3. The board acted within its discretion in revoking Dr. Palmer's license to practice medicine and granting him leave to apply for reinstatement in two years. Under the board's regulations, a physician whose license has been revoked may not apply for readmission for five years, unless the board orders otherwise. 243 Code Mass. Regs. 1.05 (3) (b) (1990). In selecting the sanction to impose on Dr. Palmer, the board acknowledged and reflected in the sanction selected "the time which has elapsed since the events at issue and the lack of patient complaints in the interim." This court has no basis for substituting its judgment for that of the board. See Keigan v. Board of Registration in Medicine, 399 Mass. 719, 723 (1987); Levy v. Board of Registration & Discipline in Medicine, 378 Mass. 519, 528-529 (1979).

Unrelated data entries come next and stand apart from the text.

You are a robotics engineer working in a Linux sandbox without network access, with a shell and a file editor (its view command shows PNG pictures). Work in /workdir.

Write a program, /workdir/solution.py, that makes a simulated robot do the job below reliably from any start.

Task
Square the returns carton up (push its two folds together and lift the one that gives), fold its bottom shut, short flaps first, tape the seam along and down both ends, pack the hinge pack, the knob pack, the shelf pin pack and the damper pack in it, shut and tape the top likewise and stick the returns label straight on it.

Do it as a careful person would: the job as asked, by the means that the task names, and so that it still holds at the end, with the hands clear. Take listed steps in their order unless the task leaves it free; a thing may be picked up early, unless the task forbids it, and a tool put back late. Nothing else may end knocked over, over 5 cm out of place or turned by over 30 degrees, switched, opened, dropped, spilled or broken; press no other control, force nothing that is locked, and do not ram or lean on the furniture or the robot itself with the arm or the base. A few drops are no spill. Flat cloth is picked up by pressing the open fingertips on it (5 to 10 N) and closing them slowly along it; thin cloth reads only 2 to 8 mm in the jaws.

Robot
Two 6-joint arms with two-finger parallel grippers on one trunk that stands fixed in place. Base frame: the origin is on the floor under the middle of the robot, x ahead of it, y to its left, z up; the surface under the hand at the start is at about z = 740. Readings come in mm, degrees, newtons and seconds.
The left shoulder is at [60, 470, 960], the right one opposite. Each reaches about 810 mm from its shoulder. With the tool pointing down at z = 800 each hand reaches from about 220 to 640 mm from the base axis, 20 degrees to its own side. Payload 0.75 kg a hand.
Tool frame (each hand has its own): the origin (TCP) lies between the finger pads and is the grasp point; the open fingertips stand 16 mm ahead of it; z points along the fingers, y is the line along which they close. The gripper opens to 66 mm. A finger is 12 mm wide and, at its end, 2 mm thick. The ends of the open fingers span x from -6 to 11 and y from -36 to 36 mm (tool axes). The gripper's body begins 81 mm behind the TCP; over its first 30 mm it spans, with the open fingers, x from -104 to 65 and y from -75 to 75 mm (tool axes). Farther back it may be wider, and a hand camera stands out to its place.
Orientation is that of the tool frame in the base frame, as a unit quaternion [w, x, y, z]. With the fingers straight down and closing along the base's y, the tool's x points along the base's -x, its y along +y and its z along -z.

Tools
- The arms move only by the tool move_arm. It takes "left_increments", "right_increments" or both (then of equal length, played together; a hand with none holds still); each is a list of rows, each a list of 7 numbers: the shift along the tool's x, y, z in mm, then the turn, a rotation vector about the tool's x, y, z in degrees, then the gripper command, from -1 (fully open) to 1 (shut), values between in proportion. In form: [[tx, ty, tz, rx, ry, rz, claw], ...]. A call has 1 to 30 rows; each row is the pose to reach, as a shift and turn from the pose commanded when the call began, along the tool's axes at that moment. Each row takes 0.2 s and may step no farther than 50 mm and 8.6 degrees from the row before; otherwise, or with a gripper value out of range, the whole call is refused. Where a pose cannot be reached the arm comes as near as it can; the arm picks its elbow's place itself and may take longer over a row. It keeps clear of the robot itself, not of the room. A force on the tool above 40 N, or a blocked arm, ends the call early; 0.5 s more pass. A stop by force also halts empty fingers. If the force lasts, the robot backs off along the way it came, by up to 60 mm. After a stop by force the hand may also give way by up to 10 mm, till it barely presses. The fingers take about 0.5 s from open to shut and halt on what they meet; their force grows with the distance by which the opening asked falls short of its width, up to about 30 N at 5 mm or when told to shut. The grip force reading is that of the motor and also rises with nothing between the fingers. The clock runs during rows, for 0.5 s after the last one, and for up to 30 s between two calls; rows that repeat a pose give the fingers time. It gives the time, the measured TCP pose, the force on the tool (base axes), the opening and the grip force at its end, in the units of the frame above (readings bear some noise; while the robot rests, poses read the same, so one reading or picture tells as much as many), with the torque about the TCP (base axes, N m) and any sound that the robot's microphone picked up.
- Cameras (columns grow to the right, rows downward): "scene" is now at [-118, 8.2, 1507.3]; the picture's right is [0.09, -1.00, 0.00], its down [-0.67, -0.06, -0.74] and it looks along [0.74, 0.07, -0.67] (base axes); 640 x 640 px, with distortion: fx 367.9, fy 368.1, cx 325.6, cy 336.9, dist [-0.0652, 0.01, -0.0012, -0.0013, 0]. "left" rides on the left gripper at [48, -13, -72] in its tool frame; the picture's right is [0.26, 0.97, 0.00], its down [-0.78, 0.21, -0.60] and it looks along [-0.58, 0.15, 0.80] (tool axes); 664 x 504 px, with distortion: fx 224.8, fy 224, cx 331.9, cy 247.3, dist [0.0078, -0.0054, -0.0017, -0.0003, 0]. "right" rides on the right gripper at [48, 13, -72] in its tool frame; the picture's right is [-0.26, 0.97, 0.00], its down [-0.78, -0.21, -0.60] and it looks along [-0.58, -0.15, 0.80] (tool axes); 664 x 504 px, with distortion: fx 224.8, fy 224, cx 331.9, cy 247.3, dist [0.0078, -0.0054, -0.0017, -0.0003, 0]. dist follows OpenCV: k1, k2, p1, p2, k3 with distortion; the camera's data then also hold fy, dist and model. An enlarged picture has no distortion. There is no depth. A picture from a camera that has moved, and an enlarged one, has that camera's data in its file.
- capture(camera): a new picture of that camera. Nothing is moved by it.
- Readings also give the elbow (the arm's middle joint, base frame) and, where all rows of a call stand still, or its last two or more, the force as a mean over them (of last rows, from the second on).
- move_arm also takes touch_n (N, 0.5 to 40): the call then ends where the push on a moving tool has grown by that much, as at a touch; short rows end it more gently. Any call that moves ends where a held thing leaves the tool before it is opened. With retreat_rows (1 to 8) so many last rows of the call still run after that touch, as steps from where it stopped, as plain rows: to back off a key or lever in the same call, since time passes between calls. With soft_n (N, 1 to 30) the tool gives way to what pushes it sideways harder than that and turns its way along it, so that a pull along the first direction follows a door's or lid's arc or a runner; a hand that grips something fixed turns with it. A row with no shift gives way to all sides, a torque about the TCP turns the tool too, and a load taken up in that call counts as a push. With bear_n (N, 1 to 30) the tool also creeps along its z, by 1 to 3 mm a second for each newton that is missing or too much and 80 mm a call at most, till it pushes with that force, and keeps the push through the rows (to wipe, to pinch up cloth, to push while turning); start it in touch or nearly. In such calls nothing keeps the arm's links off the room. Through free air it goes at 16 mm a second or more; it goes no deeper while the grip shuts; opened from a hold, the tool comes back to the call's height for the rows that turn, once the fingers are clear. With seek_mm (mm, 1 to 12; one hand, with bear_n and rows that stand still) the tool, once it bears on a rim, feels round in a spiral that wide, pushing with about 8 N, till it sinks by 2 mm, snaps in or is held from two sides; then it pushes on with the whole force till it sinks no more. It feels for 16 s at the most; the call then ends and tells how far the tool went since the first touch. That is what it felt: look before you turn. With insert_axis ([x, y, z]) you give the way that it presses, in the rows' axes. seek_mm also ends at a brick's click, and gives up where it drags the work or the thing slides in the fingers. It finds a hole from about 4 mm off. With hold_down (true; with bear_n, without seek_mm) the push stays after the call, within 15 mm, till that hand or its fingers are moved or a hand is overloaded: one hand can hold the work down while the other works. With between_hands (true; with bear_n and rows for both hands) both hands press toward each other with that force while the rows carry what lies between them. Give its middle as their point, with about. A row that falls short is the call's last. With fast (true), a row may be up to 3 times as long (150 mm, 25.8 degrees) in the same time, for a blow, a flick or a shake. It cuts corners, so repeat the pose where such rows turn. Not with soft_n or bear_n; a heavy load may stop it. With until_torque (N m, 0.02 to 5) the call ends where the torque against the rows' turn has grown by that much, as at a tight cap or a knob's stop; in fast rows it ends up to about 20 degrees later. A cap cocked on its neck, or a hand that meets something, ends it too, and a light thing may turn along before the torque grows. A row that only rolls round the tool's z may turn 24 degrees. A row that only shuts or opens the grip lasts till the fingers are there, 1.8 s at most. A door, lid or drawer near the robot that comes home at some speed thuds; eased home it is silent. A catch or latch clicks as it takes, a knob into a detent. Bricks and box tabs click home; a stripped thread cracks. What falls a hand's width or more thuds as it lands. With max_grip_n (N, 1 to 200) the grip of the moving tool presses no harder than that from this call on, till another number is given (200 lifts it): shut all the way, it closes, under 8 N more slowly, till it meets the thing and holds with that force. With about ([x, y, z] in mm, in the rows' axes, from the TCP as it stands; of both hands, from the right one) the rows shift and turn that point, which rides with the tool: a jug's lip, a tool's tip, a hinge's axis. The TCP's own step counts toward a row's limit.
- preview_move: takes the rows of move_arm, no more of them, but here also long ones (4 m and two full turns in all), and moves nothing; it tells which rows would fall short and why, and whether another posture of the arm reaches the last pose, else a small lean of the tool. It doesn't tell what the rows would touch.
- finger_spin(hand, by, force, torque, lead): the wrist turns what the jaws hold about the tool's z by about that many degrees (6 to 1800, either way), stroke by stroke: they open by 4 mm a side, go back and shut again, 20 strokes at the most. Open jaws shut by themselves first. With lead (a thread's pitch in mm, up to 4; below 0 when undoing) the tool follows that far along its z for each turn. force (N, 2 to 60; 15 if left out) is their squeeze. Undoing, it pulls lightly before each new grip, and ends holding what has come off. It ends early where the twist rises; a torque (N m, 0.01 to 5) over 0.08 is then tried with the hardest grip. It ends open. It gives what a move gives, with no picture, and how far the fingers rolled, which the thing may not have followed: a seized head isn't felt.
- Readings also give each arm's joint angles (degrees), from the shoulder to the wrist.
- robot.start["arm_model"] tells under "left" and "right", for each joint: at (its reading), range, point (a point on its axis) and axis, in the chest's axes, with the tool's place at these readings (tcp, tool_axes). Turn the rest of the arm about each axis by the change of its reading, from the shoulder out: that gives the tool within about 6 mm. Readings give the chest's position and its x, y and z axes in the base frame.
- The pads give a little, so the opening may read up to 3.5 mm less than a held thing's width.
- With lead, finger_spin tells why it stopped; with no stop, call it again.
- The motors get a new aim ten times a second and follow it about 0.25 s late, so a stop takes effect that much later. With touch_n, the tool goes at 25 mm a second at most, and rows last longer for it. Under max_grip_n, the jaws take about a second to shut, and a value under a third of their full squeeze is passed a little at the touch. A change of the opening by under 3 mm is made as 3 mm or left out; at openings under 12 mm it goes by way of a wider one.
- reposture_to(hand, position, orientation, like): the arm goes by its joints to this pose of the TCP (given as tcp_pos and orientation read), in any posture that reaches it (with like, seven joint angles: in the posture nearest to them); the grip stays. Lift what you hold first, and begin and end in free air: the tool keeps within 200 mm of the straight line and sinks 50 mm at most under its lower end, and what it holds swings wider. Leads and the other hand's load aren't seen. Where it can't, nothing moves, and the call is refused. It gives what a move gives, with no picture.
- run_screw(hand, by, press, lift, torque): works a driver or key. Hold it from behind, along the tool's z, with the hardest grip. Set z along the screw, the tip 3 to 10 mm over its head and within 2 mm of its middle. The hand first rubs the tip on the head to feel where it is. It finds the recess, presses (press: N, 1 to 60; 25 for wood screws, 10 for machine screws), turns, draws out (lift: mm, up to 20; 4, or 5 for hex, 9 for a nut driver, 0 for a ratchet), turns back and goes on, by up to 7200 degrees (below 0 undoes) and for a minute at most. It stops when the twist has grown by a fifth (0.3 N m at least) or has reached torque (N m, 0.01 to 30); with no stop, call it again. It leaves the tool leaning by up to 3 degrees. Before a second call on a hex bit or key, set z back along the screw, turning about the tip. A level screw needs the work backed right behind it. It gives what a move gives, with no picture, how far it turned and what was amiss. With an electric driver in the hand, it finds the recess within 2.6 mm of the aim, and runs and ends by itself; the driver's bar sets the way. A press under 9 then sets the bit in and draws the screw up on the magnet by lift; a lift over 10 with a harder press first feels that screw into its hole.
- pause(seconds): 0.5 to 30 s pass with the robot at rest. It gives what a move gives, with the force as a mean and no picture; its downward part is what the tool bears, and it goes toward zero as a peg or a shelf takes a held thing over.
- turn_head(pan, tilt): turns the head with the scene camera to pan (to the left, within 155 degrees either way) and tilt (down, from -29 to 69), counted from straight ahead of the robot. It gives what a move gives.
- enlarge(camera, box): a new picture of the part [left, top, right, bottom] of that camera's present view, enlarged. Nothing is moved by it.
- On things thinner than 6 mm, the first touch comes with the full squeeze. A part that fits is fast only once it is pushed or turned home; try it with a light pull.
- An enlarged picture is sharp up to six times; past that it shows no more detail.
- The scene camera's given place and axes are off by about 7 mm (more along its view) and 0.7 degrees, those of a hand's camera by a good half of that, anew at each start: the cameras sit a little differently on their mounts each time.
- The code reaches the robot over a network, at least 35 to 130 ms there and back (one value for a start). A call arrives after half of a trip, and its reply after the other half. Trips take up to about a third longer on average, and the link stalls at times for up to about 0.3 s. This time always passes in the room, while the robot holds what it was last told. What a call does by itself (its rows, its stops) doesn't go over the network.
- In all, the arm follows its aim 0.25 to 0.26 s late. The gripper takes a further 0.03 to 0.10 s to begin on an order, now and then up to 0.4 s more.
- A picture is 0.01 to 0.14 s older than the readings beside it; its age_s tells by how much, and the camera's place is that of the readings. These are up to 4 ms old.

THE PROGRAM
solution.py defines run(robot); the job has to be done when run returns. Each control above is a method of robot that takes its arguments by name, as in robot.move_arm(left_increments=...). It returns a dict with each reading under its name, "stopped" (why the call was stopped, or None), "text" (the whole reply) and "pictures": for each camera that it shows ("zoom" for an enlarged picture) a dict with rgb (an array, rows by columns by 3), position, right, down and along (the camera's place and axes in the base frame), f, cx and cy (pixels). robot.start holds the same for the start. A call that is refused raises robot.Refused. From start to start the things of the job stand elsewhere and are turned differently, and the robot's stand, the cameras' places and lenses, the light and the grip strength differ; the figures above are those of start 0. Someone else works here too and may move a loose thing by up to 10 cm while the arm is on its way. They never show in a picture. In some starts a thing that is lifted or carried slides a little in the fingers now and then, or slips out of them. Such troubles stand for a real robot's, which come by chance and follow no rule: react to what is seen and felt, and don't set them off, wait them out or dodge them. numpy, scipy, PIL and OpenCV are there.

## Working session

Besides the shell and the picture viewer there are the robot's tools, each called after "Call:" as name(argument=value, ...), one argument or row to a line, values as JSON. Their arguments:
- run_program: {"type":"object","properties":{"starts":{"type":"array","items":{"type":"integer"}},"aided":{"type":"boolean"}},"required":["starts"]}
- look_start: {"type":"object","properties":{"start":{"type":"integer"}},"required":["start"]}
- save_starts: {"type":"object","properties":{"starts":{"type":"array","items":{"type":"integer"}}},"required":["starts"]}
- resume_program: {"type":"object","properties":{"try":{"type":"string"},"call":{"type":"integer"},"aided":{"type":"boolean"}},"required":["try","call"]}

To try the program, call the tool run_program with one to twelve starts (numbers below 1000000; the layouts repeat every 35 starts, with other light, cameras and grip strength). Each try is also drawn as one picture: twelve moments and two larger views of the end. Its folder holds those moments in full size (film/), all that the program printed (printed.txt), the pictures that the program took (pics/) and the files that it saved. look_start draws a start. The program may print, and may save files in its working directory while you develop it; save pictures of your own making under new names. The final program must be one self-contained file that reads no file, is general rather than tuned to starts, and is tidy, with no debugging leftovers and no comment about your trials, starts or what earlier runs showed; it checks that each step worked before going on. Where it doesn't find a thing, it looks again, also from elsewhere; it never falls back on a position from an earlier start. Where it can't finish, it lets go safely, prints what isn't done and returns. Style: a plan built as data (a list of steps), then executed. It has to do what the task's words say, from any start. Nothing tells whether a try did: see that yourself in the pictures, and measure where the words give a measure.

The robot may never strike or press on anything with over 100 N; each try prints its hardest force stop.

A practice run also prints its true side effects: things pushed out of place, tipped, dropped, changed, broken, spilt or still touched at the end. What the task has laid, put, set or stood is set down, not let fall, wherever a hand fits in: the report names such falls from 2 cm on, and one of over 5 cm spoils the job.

4. The decision of the Board of Registration in Medicine is affirmed.

So ordered.

NOTES

[1] The board also stated, as it often does where there are multiple violations, that the sanction of suspension was: "imposed for each violation listed in the `Conclusions of Law,' and not a combination of any or all of them." We see no heading titled "Conclusions of Law" in either the board's final decision or in the administrative magistrate's recommended decision. We assume that the board was referring to the conclusions of the administrative magistrate. Although it is not important to this appeal, we doubt that the board's sanction could be imposed properly on Dr. Palmer for each violation standing alone. The disparity in the nature of the violations in this proceeding is too great to warrant the same sanction for each violation. That is, we doubt that circumstances would ever justify the imposition of the same sanction on a psychiatrist for having sexual intercourse with a patient and for having a patient type a letter. The board may wish to rethink the propriety of its use of this "boilerplate" language.

[2] The board could have avoided the problem by dividing the argument presented to it into two parts, first, whether to accept the administrative magistrate's recommended decision, and, second, assuming that the decision was accepted, what appropriate discipline to impose.